Suggestion: Adevection case 3 input

[jonny97]

Hi Professor Lu, thanks for the well-written codes. I am reading the advection data generation code, case 3, where the input function is defined to be a square wave plus a continuous bump, the following are your parameter setting:

    c1 = 0.1 * rng.random() + 0.2  # [0.2, 0.3]
    w = 0.1 * rng.random() + 0.1  # [0.1, 0.2]
    h1 = 1.5 * rng.random() + 0.5  # [0.5, 2]
    c2 = 0.1 * rng.random() + 0.7  # [0.7, 0.8]
    a = 5 * rng.random() + 5  # 1 / [0.1, 0.2] = [5, 10]
    h2 = 1.5 * rng.random() + 0.5  # [0.5, 2]
    pde = Advection_v2(0, 1, c1, w, h1, c2, a, h2)

Thus, the c2 + a / h2 could be bigger than 1. In pde.solve code, seems like this case is never handled, and because of the periodic boundary condition assumption, the current implementation may have the following inputs:
Initial condition:

solution at t = 29/40

which means currently, the initial boundary will always be 0, which is not ideal (shall not be a big concern though). I am not sure if this is intended. Please let me know if there are some reasons behind this, thanks!

[lululxvi]

What do you mean the initial boundary will always be 0?

[jonny97]

Sorry for the confusion. The initial condition in advection, case 3, according to the paper is:

$$u_0(x) = h_1 1_{(c_1 - \frac{w}{2}, c_1 + \frac{w}{2})} + \sqrt{\max(h_2^2 - a^2(x-c_2)^2, 0)}$$

with periodic boundary condition. In the code, $$a\in[5,10], h_2 \in [0.5,2], c_2 \in [0.7, 0.8]$$.
For example, if $c_2 = 0.8, a = 5, h_2 = 2$, for the second term to be nonzero, we have $x \in [0.4,1.2]$. The problem occurs at the boundary, $x=1$, $u_0(1)$ will be nonzero in this case but $u_0(0)$ is always zero with the current choice of $c_1, w$.

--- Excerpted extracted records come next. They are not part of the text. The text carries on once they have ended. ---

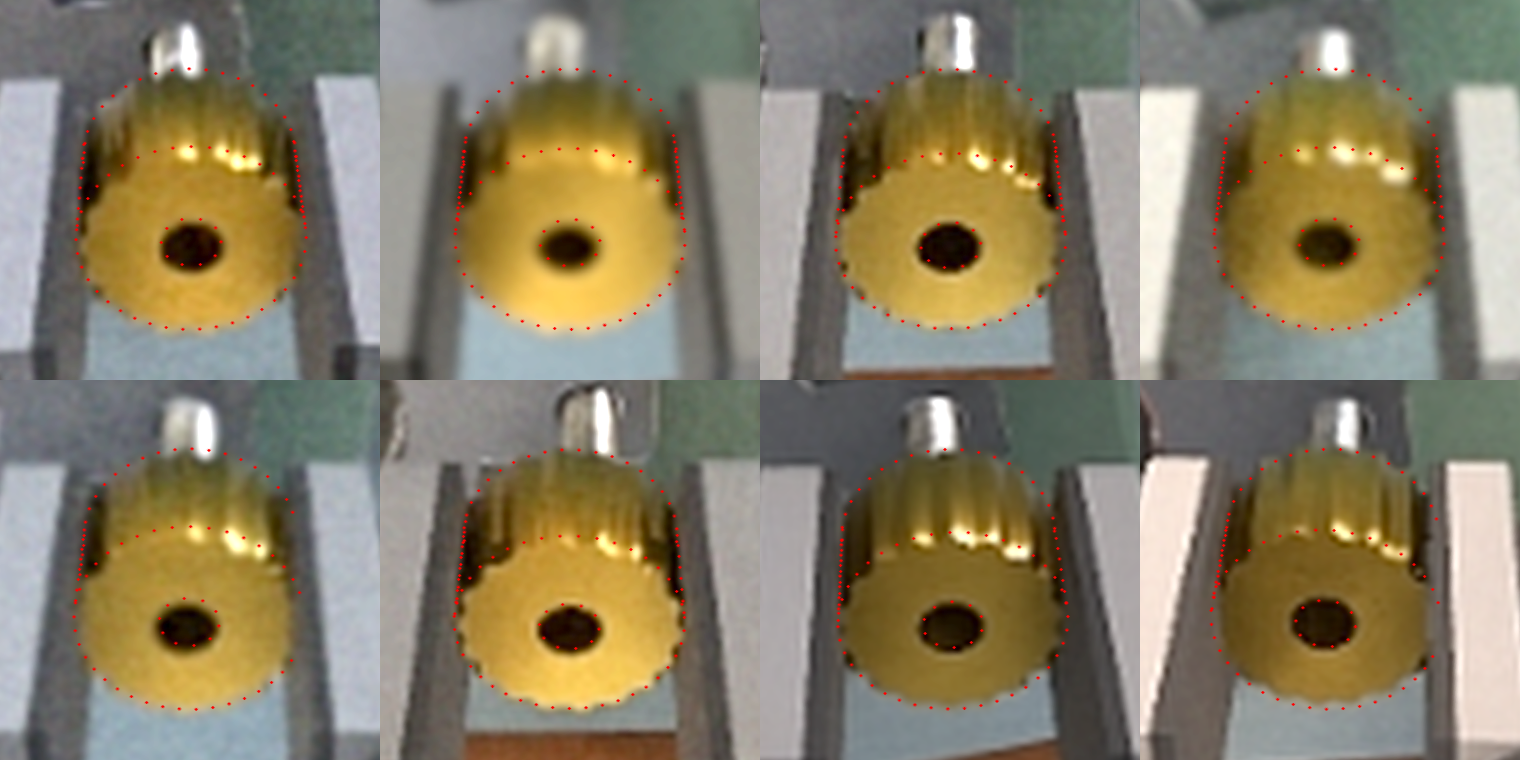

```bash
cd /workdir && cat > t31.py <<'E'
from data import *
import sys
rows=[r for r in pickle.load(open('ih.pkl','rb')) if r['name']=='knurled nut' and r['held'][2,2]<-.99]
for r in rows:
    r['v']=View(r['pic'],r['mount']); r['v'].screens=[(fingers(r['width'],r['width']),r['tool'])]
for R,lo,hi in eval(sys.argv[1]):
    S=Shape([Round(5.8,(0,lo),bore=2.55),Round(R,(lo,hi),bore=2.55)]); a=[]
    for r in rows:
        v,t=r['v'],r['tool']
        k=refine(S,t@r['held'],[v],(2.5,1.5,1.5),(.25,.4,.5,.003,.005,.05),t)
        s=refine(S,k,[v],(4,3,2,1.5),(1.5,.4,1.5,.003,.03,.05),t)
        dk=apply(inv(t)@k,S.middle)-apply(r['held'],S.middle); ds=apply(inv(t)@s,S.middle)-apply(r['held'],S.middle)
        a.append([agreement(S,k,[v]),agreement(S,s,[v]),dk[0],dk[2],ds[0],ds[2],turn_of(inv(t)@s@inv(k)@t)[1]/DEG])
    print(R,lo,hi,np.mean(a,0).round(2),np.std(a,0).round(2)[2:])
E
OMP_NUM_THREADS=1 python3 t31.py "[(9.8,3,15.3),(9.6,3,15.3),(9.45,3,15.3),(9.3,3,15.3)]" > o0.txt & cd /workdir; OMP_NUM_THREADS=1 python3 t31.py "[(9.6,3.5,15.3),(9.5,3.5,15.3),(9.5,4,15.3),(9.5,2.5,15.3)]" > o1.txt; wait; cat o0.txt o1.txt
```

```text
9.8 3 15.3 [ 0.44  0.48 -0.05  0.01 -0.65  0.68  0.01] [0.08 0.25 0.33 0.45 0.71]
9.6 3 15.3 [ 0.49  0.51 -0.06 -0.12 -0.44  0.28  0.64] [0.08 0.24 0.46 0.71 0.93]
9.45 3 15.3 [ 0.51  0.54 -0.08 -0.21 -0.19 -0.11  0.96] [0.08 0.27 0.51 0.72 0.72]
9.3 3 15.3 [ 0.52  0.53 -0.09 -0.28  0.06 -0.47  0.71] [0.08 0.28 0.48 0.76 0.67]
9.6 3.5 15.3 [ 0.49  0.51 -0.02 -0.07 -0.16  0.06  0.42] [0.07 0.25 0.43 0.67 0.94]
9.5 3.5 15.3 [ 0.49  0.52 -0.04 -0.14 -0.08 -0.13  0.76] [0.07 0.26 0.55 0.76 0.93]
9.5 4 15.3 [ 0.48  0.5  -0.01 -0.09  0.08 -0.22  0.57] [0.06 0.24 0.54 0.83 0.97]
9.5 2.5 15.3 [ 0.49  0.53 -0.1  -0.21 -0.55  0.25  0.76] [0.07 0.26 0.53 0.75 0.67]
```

In the current implementation, $u_0(1)$ is not computed as we are using the periodic boundary, but this will lead to a jump of discontinuity in the function definition. The plot I attached in this initial post gives such an example. I am not sure if this is intended.

[lululxvi]

Good catch. We don't intend to have the jump, but it is not a problem in practice, because the network can learn the jump.